Решимость противостоять врагу укрепилась после одного на первый взгляд незначительного боевого эпизода. «Говоря откровенно, нас сначала смущали новобранцы, полученные из Центральной Азии, – продолжает Туров. – Мы не чувствовали, что можем положиться на них в столь напряженной битве. В этом не было их вины: они были слабо подготовлены и плохо говорили по-русски. В моем батальоне было несколько татар. Они были всего лишь подростками, а смотрелись даже моложе. Я не знал, что делать с ними. Однажды я увидел, как они делили хлеб между собой. И это было так трогательно – они вели себя, как маленькие дети. Но нам нужно было противостоять немцам!»
Но затем произошло нечто значительное.
«Я был с Андрющенко, когда молодой паренек из Казахстана появился с донесением, – вспоминает Туров. – Он был подростком, который едва говорил по-русски. Он был бронебойщиком, но его противотанковое ружье было уничтожено и остатки части погибли. Тяжело раненный, с переломами обеих ног, он тем не менее дополз до командного пункта. Он с трудом находил нужные слова, жестикулируя руками, но в его голосе безошибочно слышалась гордость, вопреки тому ужасному состоянию, в котором он пребывал.
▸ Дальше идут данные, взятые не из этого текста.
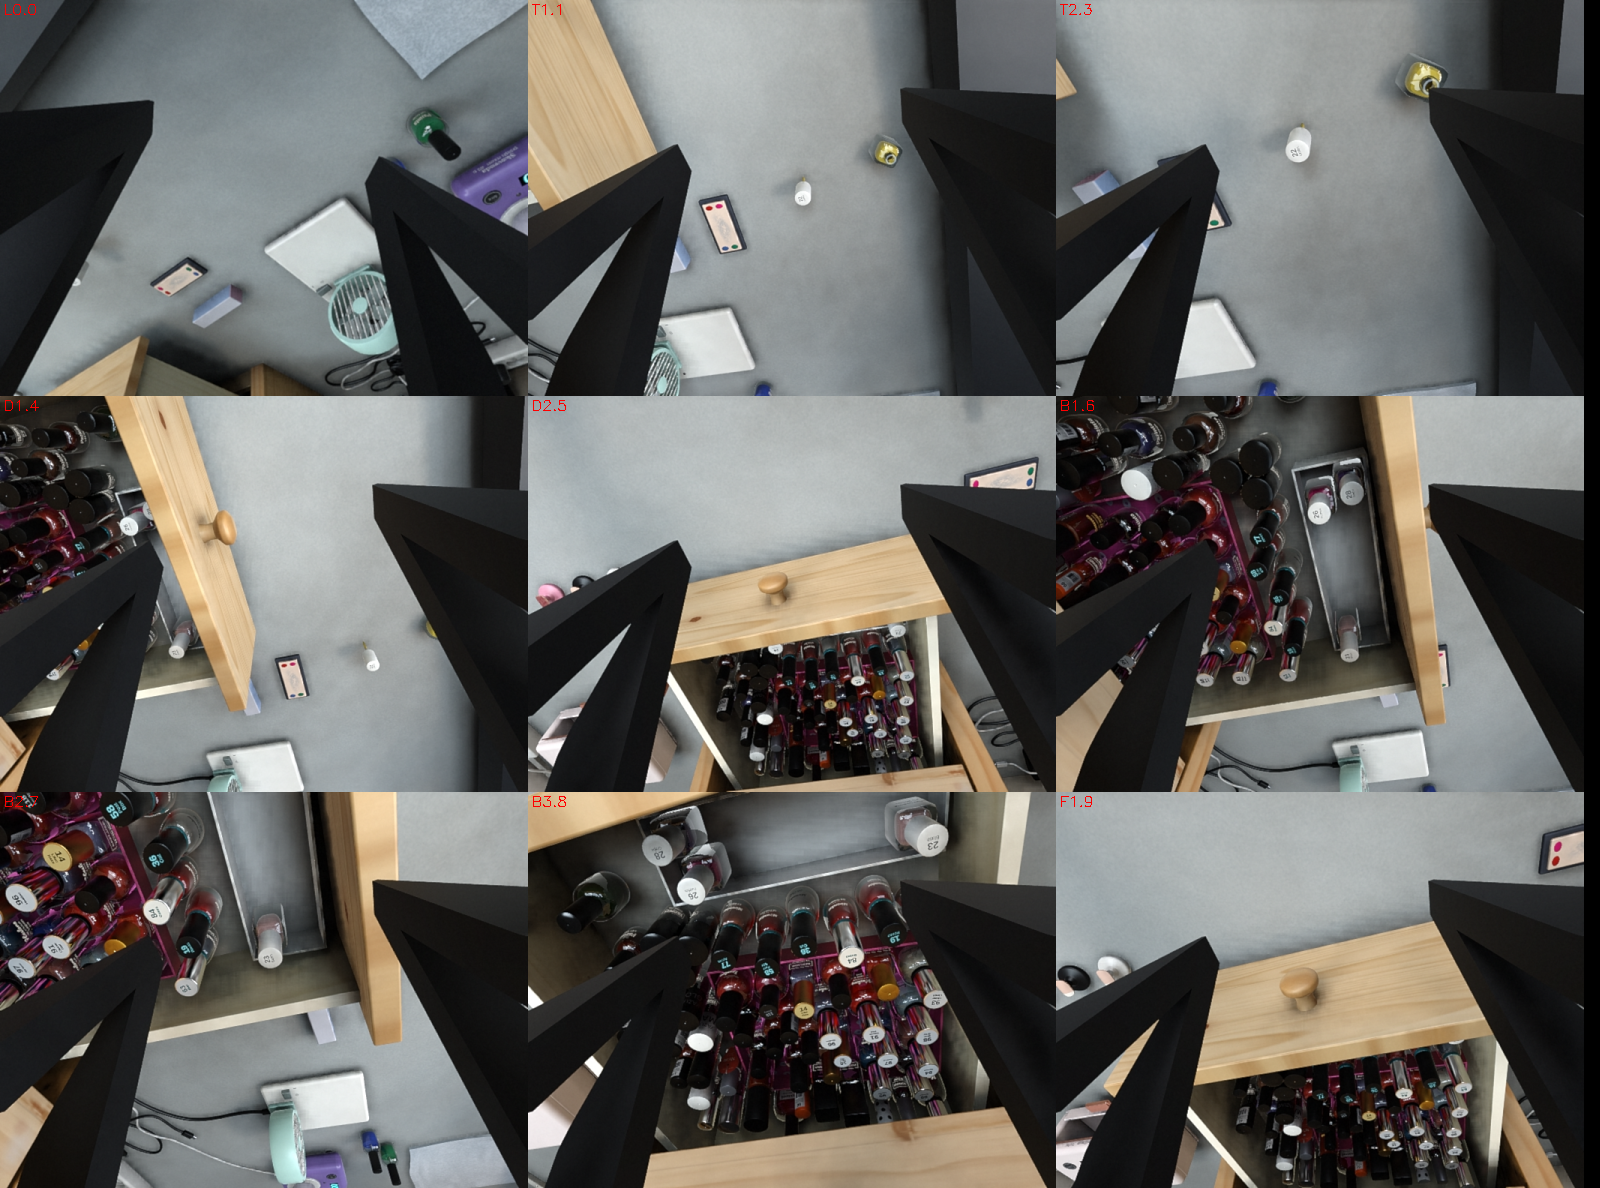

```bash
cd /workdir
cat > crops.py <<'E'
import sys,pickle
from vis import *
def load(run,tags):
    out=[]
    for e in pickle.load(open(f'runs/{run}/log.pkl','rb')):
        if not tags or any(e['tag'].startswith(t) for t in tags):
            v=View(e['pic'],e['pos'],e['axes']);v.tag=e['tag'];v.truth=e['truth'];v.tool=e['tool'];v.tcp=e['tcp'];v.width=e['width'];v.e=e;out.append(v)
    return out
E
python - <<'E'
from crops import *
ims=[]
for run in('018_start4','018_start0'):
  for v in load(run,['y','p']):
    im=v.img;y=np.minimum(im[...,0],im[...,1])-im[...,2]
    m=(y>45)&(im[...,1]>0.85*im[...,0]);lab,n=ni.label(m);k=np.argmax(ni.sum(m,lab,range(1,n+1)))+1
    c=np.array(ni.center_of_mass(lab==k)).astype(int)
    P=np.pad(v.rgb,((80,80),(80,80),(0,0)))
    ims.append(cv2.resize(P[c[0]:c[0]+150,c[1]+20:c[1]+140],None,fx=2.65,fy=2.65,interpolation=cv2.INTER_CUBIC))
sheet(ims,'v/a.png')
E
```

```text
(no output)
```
Он сумел рассказать нам, что он уничтожил три немецких танка. Затем он умер прямо на наших глазах. На несколько минут повисла абсолютная тишина. Люди были до того ошеломлены, что не могли говорить. Через несколько часов все наши бойцы уже знали об этом мальчике из Казахстана. Наши русские бойцы теперь отказались от своих предубеждений. Каждый солдат, находившийся среди нас, хотел почтить его память. Это было чем-то вроде общей безмолвной клятвы: мы не позволим немцам прорваться».